他摸透了她的课表,每门课都来堵一次,她视若无物。

今天最后一门课下了,学生们都去吃晚饭,人走得很快,他没看见她。

门口再没有其他人出来,石青黎便走了进去,梁絮就坐在空荡的教室里看他。

桃花眼水润水润的,坦荡到无情。她说,“石青黎,其实我喜欢你的鸡巴,胜过喜欢你。”

石青黎笑笑,“至少你喜欢的这一样,我能给啊。”

他当梁絮舔狗这方面一直可以的。

于是他们在阶梯教室做爱。

相拥的姿势,她越过他的肩膀,看着摄像头,目光似有所忧虑,“要被录下来了。”

“能被通报批评就更好了。”他闭眼,瘾君子一样地吸她发乳的香气。

“为什么?”

“让全校所有人都知道我在操你,以后再有其他男人盯着你看,就能联想到石青黎。”

没人料到,他们能在一起超过半年。

梁絮一丝不挂地趴在酒店雪白的床上。

石青黎肚皮放着她的笔记本,腹肌将电脑支撑得很稳。

她带着低度眼镜,半金边镶嵌,还有细碎的小金链子悬了下来,微蹙着眉,表情严肃,在赶论文,可再往下看,就是深深的乳沟,雪白的乳肉上还有青紫的吻痕。

很荒诞的场景。

石青黎看着看着,就硬了,她却怪他,伸手打了那气势汹汹的家伙。

“扯结婚证能加学分。”他被打了,没头没尾地说了这么一句。

梁絮抬头瞥了他一眼,没说话,把笔记本合上,背对着他穿胸罩。

两只大手把胸罩扣从她手里抽过去,帮她系上,脊背落满细细的吻。

“我得回去了。”

他“嗯”,声音闷闷的。

“明儿我爸妈忌日,我们兄妹要一起去扫墓,再吃顿饭。”

他“嗯”,帮她穿上衬衫。

“明天,你有空吗?”她坐在床边,垂着眼,睫毛微颤,在无瑕的脸上留了两小扇阴影。“我想带你见见他们,我爸妈,我哥,我妹。”

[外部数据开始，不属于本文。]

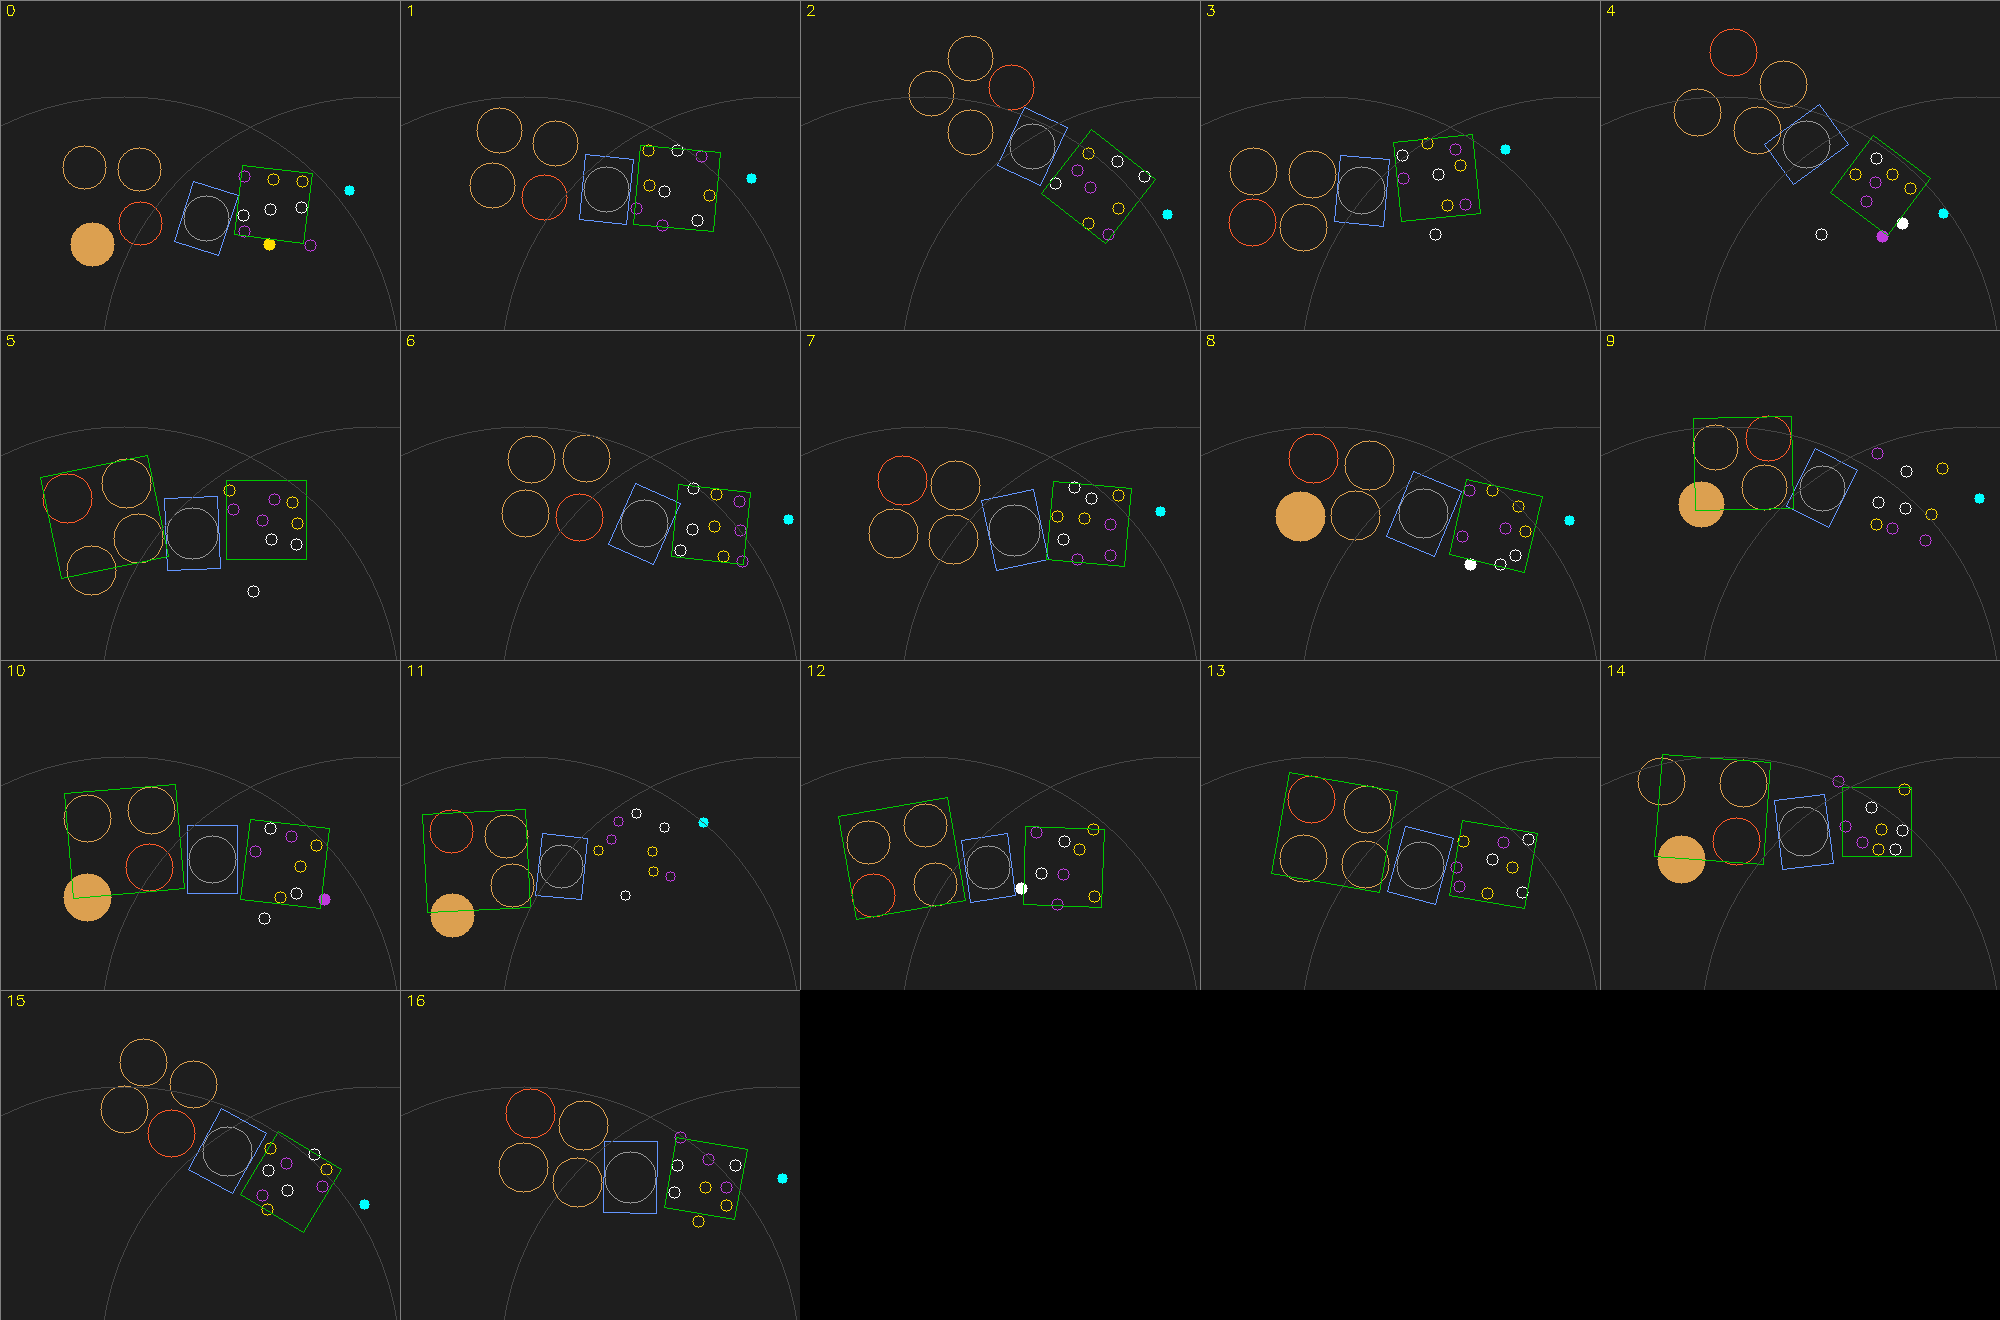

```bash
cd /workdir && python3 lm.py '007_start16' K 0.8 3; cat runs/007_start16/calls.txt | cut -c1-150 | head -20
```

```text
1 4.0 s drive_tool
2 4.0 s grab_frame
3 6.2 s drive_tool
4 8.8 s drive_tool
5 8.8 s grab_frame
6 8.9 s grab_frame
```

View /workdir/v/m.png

石青黎突然跳下床,半跪在地板上正视她,笑得粲然如阳。

“真好看。”她不由自主地摸摸他的脸夸奖。

梁娇读的是邻校艺术学院,梁絮带着石青黎去接她。

下课铃响,梁娇和同学说说笑笑地出来,像被众星捧在中间的月亮。

她一路不遮掩好奇,不停跟梁絮搭着话,眼睛却一直打量石青黎。

石青黎则很敏锐地觉察到了两个姐妹性格的不同。

梁娇人如其名,娇纵,自信,外向,活泼,是个被泡在蜜罐子里长大的小公主,是呵护在温室里未见过风雨的蔷薇花。

而梁絮。

梁絮。内敛,锋利,敏感,低调,擅长心口不一,擅长及时止损,永远如履薄冰,是含羞草,是仙人掌,是刀尖上滑落的血珠。

同一个家庭长大的女孩子,长成如此不同的模样。

石青黎握着梁絮的手紧了紧。

在墓园门口,高大的男人身穿纯黑西装,目光扫过来,不露声色的冷意让石青黎意识到,自己或许是不速之客。

梁娇跑过去自然地抱住梁予的手臂,抬头冲他吐吐舌头,“哥,这位是二姐的男朋友,石——青黎,青黎哥,我记的没错吧~”

石青黎点点头,微笑着跟梁予握手,“梁予哥,经常听小絮提起您。”

梁予也笑,“我倒是没怎么听过你。”说这话的时候,他看着梁絮。

梁絮对低沉的气氛似乎毫无所感,她只是安抚性地在石青黎背后轻拍一下,看着梁予,声音软软的,语气放低柔和,“哥,我不该现在才告诉你。”

进入墓园后四人都很安静。

大哥把白菊放进墓边的石瓶,对着二老的墓深深叩头。

接下来便是排行老二的梁絮。

她跪下,石青黎跪在她身边。

梁予在后面,看着两人一起在墓碑前行礼。

梁絮11岁那年,父母在交通意外中双双遇难,算到今天,已经12年了。

十二年,长兄如父。十二年,她像个明明承受恩惠,却心中空荡的孤行者。

不知满足,只懂怨恨。她在父母面前静默忏悔。

梁予活成了两半,对娇娇宠溺,慈爱,无微不至;对梁絮忽视,克制,甚至躲避。

梁絮也活成了两半,表面是谦让,自立,心胸宽广;内里却是嫉妒,缺爱,心理变态。

最起码,她做到了扮演一个懂事的二姐。

她呼气,拍拍旁边男人的肩膀,跟地下的父母低语。

“这是石青黎。认识一下,可能以后我也会带他来见你们。也许一年,也许两年,也许几十年。”

她语气不甚正经,石青黎却看着面前的黑白合照,眨也不眨,眼眶红了一下。

“哥,我脚酸了。”梁娇倚着旁边的大哥,把重量分散到他身上。

梁予就让她靠着,逆光让梁娇看不清他的表情,男人静默如石雕。